だし巻き卵をお弁当箱に入れる直前に、キッチンペーパーで表面の水分を軽く押さえます
温かいまま蓋をすると蒸気がこもり、菌が増えやすい環境になります。バットに広げるなどしてしっかり冷ましてから詰めましょう
細菌が増えやすいのは20〜50℃の温度帯です。保冷剤を使ってこの温度帯を早く通過させます
あら熱取りを速くしたいなら、パナソニック うま冷えプレート(NY-PC1)はこちらから買えます。冷凍庫で冷やしておいたプレートにお弁当をのせるだけで、自然に冷ますより早く粗熱が取れます。

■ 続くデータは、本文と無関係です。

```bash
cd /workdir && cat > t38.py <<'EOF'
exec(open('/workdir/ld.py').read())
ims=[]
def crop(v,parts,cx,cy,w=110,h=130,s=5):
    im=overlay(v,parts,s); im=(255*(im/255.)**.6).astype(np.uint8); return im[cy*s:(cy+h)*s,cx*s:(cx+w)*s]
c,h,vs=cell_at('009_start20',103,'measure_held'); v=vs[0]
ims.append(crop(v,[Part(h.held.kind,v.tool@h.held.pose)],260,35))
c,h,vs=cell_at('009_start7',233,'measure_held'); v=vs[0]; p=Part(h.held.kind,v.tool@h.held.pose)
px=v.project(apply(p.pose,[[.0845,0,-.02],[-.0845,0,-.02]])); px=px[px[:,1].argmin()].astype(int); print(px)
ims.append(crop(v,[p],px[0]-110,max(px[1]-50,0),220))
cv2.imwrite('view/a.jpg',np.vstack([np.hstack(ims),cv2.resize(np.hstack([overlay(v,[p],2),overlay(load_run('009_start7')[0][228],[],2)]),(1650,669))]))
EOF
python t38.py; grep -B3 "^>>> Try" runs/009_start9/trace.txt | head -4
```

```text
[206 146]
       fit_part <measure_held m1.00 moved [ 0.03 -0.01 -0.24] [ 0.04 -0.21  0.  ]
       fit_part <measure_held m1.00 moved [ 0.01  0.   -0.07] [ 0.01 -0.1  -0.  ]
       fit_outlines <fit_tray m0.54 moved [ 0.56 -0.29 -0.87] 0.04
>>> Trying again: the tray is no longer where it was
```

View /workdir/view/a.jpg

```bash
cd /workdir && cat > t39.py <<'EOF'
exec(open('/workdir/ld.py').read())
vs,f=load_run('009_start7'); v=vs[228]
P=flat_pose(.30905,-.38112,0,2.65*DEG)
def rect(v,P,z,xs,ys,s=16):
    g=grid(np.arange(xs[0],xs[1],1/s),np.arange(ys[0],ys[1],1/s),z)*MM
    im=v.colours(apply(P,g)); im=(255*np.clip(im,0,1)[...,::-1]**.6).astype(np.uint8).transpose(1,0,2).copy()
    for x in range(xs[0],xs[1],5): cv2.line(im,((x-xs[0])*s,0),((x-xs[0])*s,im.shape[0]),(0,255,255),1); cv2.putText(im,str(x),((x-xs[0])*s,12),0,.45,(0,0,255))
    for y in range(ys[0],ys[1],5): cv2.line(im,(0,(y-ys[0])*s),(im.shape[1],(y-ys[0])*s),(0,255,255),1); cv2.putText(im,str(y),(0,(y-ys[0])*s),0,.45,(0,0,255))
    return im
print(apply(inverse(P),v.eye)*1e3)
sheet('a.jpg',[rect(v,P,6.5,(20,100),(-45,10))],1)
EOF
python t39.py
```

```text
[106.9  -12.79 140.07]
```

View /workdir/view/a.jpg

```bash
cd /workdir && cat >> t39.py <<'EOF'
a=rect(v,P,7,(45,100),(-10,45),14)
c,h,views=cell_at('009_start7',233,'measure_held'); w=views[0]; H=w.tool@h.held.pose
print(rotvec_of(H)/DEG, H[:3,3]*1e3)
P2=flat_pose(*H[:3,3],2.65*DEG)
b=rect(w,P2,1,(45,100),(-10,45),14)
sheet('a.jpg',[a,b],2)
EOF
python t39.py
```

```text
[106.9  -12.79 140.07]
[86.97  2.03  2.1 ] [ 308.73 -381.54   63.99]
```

お弁当の傷みが気になる季節は、銀イオンAgのお弁当抗菌シートを1枚のせておくだけでも安心感が違いますよ。
彩りもプラスしたいなら「バラ卵」
余裕があれば、薄く焼いた卵焼きをくるくると巻いて花びらのように見立てる「バラ卵」も人気の飾り方です。
小さく巻いてお弁当の隙間に添えるだけで、彩りがぐっと華やかになります。
作り方に特別な道具は不要で、薄焼き卵を作れれば挑戦できます。
よくある質問
まとめ
- だし巻き卵はお弁当に入れてOK。ポイントは水分対策と中心までの加熱
- 片栗粉・お酢・低水分配合・マヨネーズで、傷みにくく冷めてもおいしい黄金比に
- 中心部75℃で1分以上を目安に、半熟部分を残さず加熱する
- 詰める前に水分を拭き取り、保冷剤で20〜50℃の温度帯を早く通過させる
水分対策と加熱、この2つを押さえれば、だし巻き卵は夏場でも安心して持たせられるおかずです。
まずは片栗粉を少し加えるところから試してみてください。